Senate clears the bill after an overnight slog
The Senate approved a $70 billion package for Immigration and Customs Enforcement and Customs and Border Protection early Friday morning, voting 52-47 after an all-night amendment session that ran for more than 18 hours. Sen. Lisa Murkowski of Alaska was the only Republican to vote no on final passage. The measure now goes to the House. Democrats had spent months trying to block long-term funding, which helped create the longest Homeland Security funding lapse in recent memory. Republicans then used the reconciliation process, the legislative equivalent of finding the side door after the front entrance is locked, to move the bill with a simple majority instead of the usual 60 votes.
Democrats tried to add enforcement limits
During the fight, Democrats pushed for judicial warrants in immigration-related arrests, limits on masked federal agents, and restrictions on certain enforcement operations. None of those demands made it into the final bill. They also tried to use the overnight amendment process to force votes on President Trump’s proposed settlement fund and the White House ballroom project, but those efforts failed too. The strategy looked less like lawmaking and more like an extended exercise in making everyone stay up late and pretend that is a governing achievement. In the end, Republicans kept the money and Democrats kept the talking points, which is often the only currency that survives a Washington debate.

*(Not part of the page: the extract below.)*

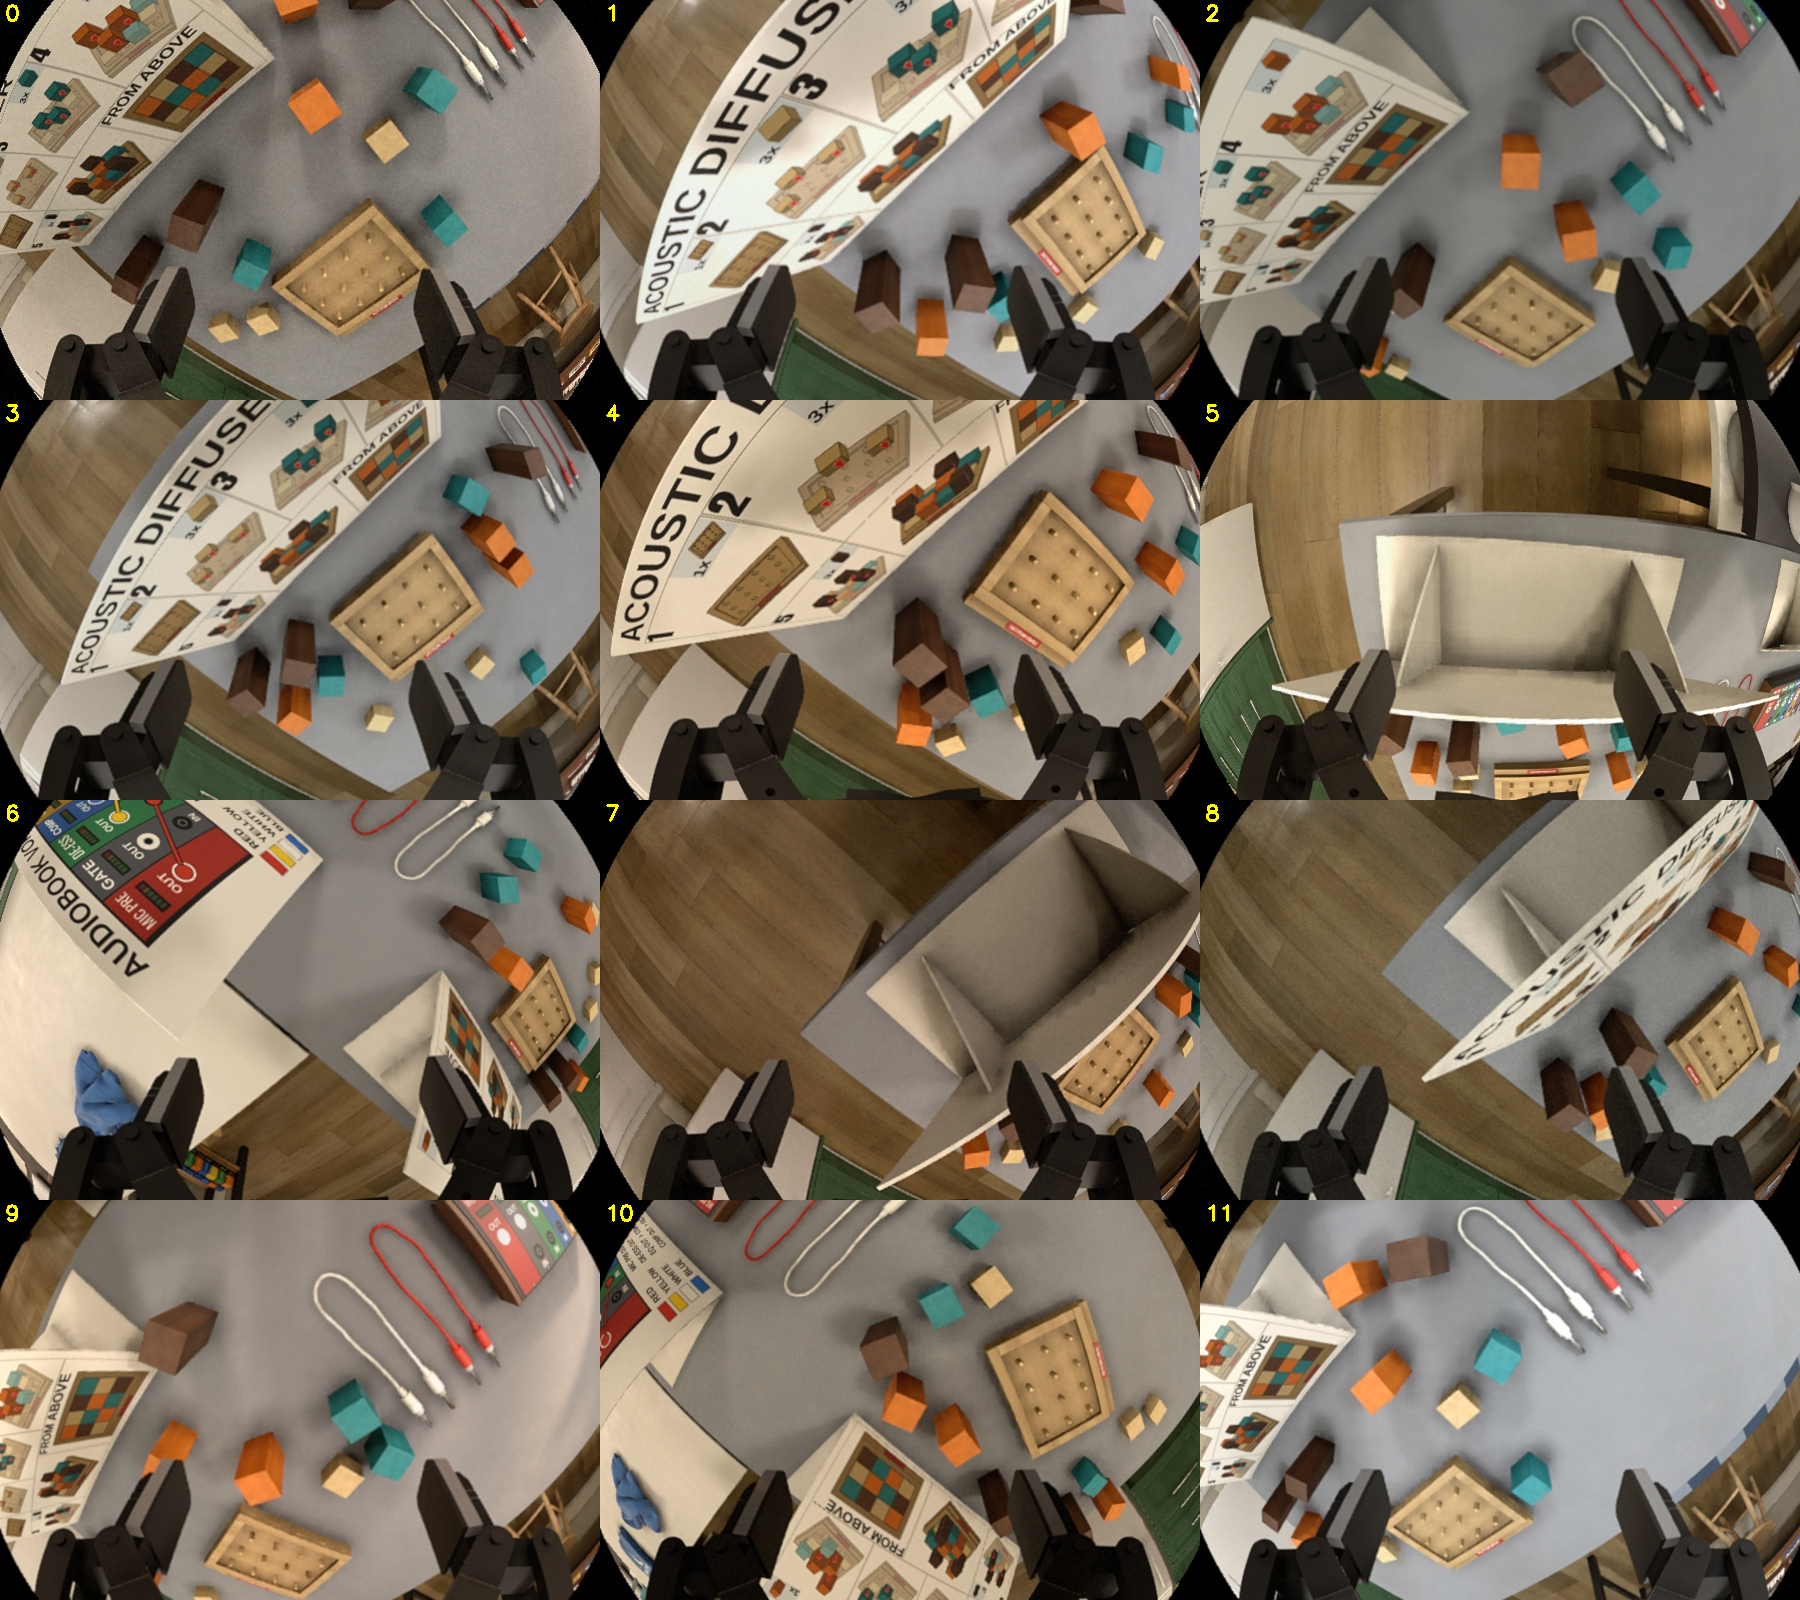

Republicans say the agencies needed the money
Sen. Jim Banks of Indiana said Republicans did not need to accept Democratic conditions. He argued that Democrats “side with illegals over American citizens every chance they get” and said reconciliation let Republicans avoid demands that would have tied the hands of federal law enforcement. Former Acting ICE Director Jonathan Fahey also criticized the warrant proposal, saying it did not make mechanical sense because ICE arrests do not work like ordinary judicial warrant cases. Senate Minority Leader Chuck Schumer called the bill a giveaway to Trump and said Republicans chose “more money for Donald Trump, more power for Donald Trump, and nothing to lower costs for working families.” Both sides, as usual, claimed they were saving the country while the other side was ruining it, which is Washington’s favorite form of cardio.